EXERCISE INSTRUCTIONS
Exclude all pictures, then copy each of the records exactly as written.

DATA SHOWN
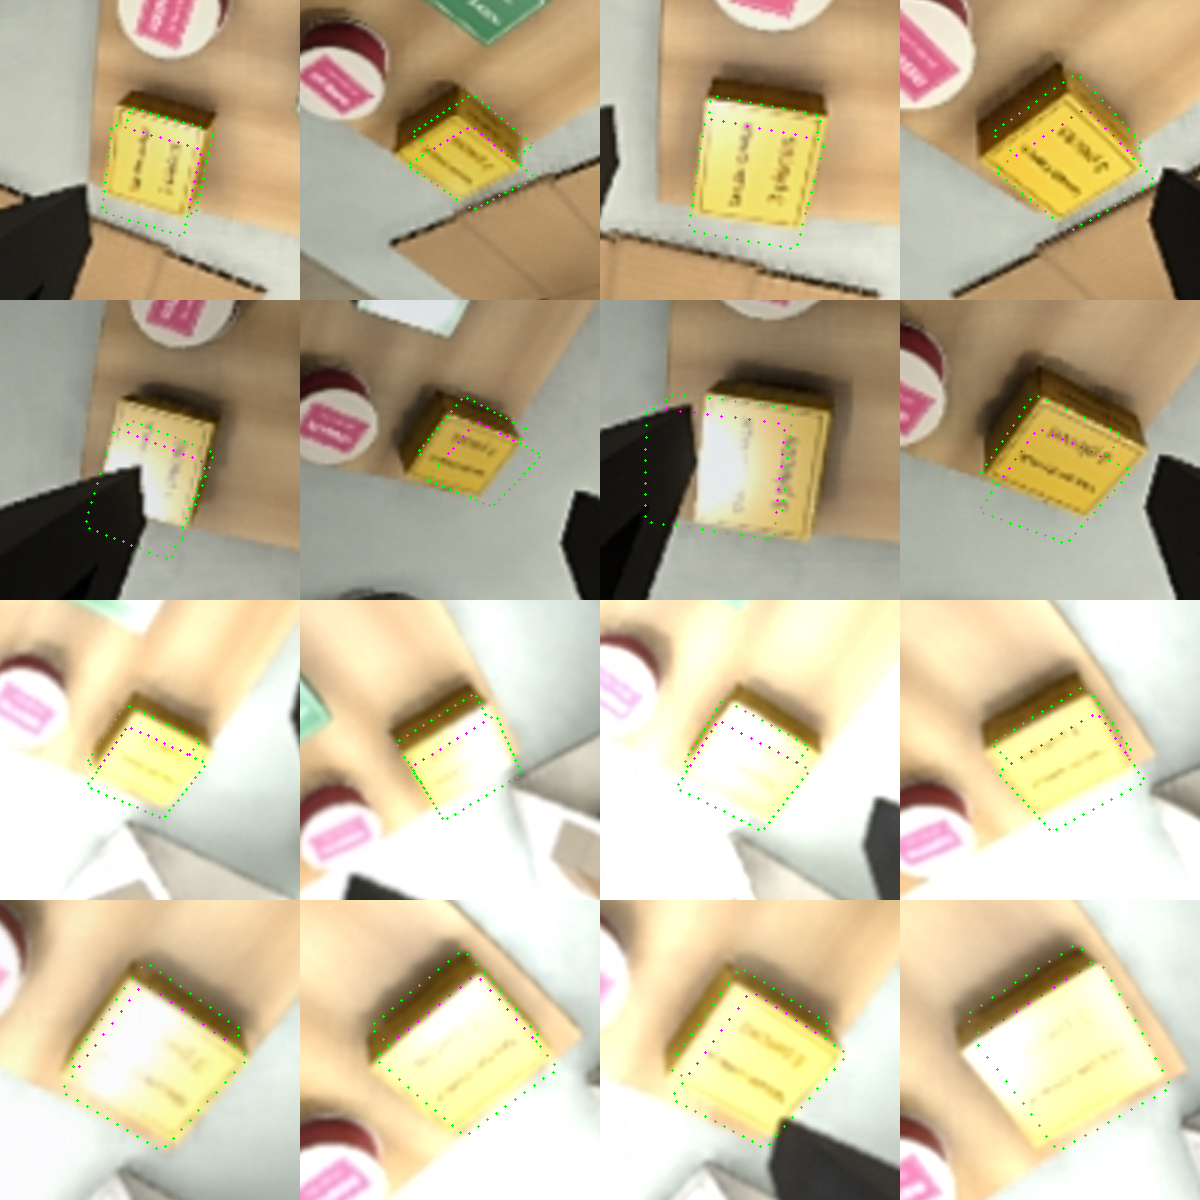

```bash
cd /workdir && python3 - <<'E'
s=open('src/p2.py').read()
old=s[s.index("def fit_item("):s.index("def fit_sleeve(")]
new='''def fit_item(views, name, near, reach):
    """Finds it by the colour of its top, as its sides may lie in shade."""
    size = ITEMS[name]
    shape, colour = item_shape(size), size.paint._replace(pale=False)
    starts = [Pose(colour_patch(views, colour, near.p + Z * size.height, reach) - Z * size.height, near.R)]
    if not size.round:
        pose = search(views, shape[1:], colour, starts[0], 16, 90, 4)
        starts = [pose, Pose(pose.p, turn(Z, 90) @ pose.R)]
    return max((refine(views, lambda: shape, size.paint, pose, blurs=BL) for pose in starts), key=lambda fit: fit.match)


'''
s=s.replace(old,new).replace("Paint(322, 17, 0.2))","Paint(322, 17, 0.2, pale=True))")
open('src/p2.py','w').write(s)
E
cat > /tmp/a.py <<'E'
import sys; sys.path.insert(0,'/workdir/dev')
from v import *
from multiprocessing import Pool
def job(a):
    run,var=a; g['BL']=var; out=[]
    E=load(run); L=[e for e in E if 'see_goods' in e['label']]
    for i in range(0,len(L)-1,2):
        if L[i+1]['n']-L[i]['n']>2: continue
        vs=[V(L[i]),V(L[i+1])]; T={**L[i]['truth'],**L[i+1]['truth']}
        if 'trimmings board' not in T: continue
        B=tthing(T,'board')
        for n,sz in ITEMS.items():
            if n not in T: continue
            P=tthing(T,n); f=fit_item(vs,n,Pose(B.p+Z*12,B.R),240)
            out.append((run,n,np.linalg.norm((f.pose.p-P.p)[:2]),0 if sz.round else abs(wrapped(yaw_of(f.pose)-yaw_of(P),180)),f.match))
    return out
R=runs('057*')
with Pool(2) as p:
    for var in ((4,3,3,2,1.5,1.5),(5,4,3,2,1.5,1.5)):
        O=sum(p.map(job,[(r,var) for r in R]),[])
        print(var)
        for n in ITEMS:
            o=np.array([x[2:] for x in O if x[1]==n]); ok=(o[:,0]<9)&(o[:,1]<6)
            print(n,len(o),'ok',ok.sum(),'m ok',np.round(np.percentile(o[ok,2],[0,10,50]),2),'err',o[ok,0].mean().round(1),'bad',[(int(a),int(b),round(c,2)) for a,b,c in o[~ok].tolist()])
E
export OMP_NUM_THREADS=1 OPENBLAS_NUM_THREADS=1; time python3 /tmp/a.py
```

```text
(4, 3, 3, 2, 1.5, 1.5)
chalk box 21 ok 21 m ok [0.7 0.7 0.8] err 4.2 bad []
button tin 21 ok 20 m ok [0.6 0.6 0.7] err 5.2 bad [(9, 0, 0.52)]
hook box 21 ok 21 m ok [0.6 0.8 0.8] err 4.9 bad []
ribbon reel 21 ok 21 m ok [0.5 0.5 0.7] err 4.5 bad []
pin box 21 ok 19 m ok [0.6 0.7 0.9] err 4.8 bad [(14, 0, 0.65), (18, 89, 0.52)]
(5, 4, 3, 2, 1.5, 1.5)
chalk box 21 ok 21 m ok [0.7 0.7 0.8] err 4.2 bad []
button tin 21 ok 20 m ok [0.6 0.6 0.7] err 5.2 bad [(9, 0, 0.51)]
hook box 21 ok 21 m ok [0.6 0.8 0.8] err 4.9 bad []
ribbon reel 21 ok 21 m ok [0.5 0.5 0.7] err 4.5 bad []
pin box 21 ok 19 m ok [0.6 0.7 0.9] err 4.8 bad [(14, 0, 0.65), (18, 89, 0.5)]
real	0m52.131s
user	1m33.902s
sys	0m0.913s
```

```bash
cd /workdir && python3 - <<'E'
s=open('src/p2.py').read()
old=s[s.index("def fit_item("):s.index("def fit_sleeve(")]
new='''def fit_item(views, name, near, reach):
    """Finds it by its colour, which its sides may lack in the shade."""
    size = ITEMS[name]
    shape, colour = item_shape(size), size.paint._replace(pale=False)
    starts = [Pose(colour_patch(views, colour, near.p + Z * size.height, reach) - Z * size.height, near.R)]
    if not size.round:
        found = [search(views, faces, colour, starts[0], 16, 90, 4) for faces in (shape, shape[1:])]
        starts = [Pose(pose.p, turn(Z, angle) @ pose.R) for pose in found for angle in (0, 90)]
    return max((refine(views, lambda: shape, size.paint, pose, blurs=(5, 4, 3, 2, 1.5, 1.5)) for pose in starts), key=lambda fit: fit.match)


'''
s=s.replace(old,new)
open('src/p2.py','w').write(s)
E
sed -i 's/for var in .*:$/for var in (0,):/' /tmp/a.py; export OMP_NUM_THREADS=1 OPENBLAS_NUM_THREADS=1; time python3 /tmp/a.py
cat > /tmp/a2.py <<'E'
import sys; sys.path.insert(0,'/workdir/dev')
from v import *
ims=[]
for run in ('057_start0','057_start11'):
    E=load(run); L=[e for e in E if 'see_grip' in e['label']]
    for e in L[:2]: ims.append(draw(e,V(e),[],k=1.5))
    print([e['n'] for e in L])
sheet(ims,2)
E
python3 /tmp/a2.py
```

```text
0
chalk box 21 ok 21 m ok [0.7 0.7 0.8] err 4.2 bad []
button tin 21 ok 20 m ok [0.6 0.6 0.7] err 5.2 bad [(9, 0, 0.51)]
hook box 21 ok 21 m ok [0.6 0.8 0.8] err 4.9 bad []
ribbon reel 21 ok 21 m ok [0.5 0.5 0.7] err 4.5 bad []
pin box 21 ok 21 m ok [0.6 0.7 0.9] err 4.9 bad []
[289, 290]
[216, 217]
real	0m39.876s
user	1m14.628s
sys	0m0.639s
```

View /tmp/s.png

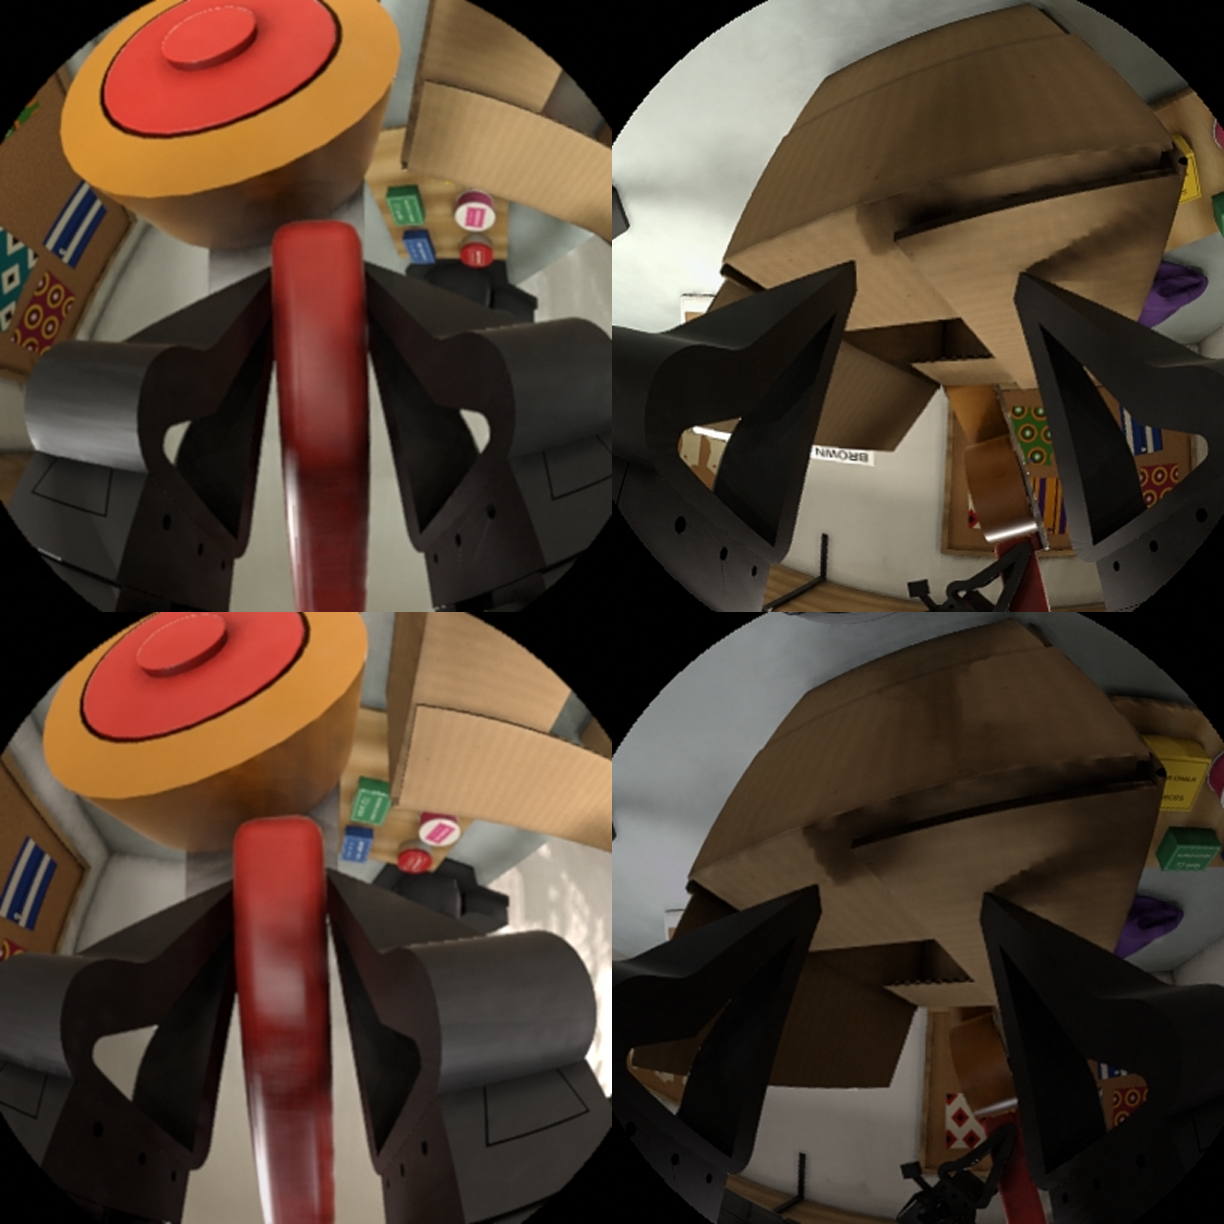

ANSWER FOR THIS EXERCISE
```bash
cd /workdir && python3 - <<'E'
s=open('src/p2.py').read()
old=s[s.index("def fit_item("):s.index("def fit_sleeve(")]
new='''def fit_item(views, name, near, reach):
    """Finds it by the colour of its top, as its sides may lie in shade."""
    size = ITEMS[name]
    shape, colour = item_shape(size), size.paint._replace(pale=False)
    starts = [Pose(colour_patch(views, colour, near.p + Z * size.height, reach) - Z * size.height, near.R)]
    if not size.round:
        pose = search(views, shape[1:], colour, starts[0], 16, 90, 4)
        starts = [pose, Pose(pose.p, turn(Z, 90) @ pose.R)]
    return max((refine(views, lambda: shape, size.paint, pose, blurs=BL) for pose in starts), key=lambda fit: fit.match)


'''
s=s.replace(old,new).replace("Paint(322, 17, 0.2))","Paint(322, 17, 0.2, pale=True))")
open('src/p2.py','w').write(s)
E
cat > /tmp/a.py <<'E'
import sys; sys.path.insert(0,'/workdir/dev')
from v import *
from multiprocessing import Pool
def job(a):
    run,var=a; g['BL']=var; out=[]
    E=load(run); L=[e for e in E if 'see_goods' in e['label']]
    for i in range(0,len(L)-1,2):
        if L[i+1]['n']-L[i]['n']>2: continue
        vs=[V(L[i]),V(L[i+1])]; T={**L[i]['truth'],**L[i+1]['truth']}
        if 'trimmings board' not in T: continue
        B=tthing(T,'board')
        for n,sz in ITEMS.items():
            if n not in T: continue
            P=tthing(T,n); f=fit_item(vs,n,Pose(B.p+Z*12,B.R),240)
            out.append((run,n,np.linalg.norm((f.pose.p-P.p)[:2]),0 if sz.round else abs(wrapped(yaw_of(f.pose)-yaw_of(P),180)),f.match))
    return out
R=runs('057*')
with Pool(2) as p:
    for var in ((4,3,3,2,1.5,1.5),(5,4,3,2,1.5,1.5)):
        O=sum(p.map(job,[(r,var) for r in R]),[])
        print(var)
        for n in ITEMS:
            o=np.array([x[2:] for x in O if x[1]==n]); ok=(o[:,0]<9)&(o[:,1]<6)
            print(n,len(o),'ok',ok.sum(),'m ok',np.round(np.percentile(o[ok,2],[0,10,50]),2),'err',o[ok,0].mean().round(1),'bad',[(int(a),int(b),round(c,2)) for a,b,c in o[~ok].tolist()])
E
export OMP_NUM_THREADS=1 OPENBLAS_NUM_THREADS=1; time python3 /tmp/a.py
```

```text
(4, 3, 3, 2, 1.5, 1.5)
chalk box 21 ok 21 m ok [0.7 0.7 0.8] err 4.2 bad []
button tin 21 ok 20 m ok [0.6 0.6 0.7] err 5.2 bad [(9, 0, 0.52)]
hook box 21 ok 21 m ok [0.6 0.8 0.8] err 4.9 bad []
ribbon reel 21 ok 21 m ok [0.5 0.5 0.7] err 4.5 bad []
pin box 21 ok 19 m ok [0.6 0.7 0.9] err 4.8 bad [(14, 0, 0.65), (18, 89, 0.52)]
(5, 4, 3, 2, 1.5, 1.5)
chalk box 21 ok 21 m ok [0.7 0.7 0.8] err 4.2 bad []
button tin 21 ok 20 m ok [0.6 0.6 0.7] err 5.2 bad [(9, 0, 0.51)]
hook box 21 ok 21 m ok [0.6 0.8 0.8] err 4.9 bad []
ribbon reel 21 ok 21 m ok [0.5 0.5 0.7] err 4.5 bad []
pin box 21 ok 19 m ok [0.6 0.7 0.9] err 4.8 bad [(14, 0, 0.65), (18, 89, 0.5)]
real	0m52.131s
user	1m33.902s
sys	0m0.913s
```

```bash
cd /workdir && python3 - <<'E'
s=open('src/p2.py').read()
old=s[s.index("def fit_item("):s.index("def fit_sleeve(")]
new='''def fit_item(views, name, near, reach):
    """Finds it by its colour, which its sides may lack in the shade."""
    size = ITEMS[name]
    shape, colour = item_shape(size), size.paint._replace(pale=False)
    starts = [Pose(colour_patch(views, colour, near.p + Z * size.height, reach) - Z * size.height, near.R)]
    if not size.round:
        found = [search(views, faces, colour, starts[0], 16, 90, 4) for faces in (shape, shape[1:])]
        starts = [Pose(pose.p, turn(Z, angle) @ pose.R) for pose in found for angle in (0, 90)]
    return max((refine(views, lambda: shape, size.paint, pose, blurs=(5, 4, 3, 2, 1.5, 1.5)) for pose in starts), key=lambda fit: fit.match)


'''
s=s.replace(old,new)
open('src/p2.py','w').write(s)
E
sed -i 's/for var in .*:$/for var in (0,):/' /tmp/a.py; export OMP_NUM_THREADS=1 OPENBLAS_NUM_THREADS=1; time python3 /tmp/a.py
cat > /tmp/a2.py <<'E'
import sys; sys.path.insert(0,'/workdir/dev')
from v import *
ims=[]
for run in ('057_start0','057_start11'):
    E=load(run); L=[e for e in E if 'see_grip' in e['label']]
    for e in L[:2]: ims.append(draw(e,V(e),[],k=1.5))
    print([e['n'] for e in L])
sheet(ims,2)
E
python3 /tmp/a2.py
```

```text
0
chalk box 21 ok 21 m ok [0.7 0.7 0.8] err 4.2 bad []
button tin 21 ok 20 m ok [0.6 0.6 0.7] err 5.2 bad [(9, 0, 0.51)]
hook box 21 ok 21 m ok [0.6 0.8 0.8] err 4.9 bad []
ribbon reel 21 ok 21 m ok [0.5 0.5 0.7] err 4.5 bad []
pin box 21 ok 21 m ok [0.6 0.7 0.9] err 4.9 bad []
[289, 290]
[216, 217]
real	0m39.876s
user	1m14.628s
sys	0m0.639s
```

View /tmp/s.png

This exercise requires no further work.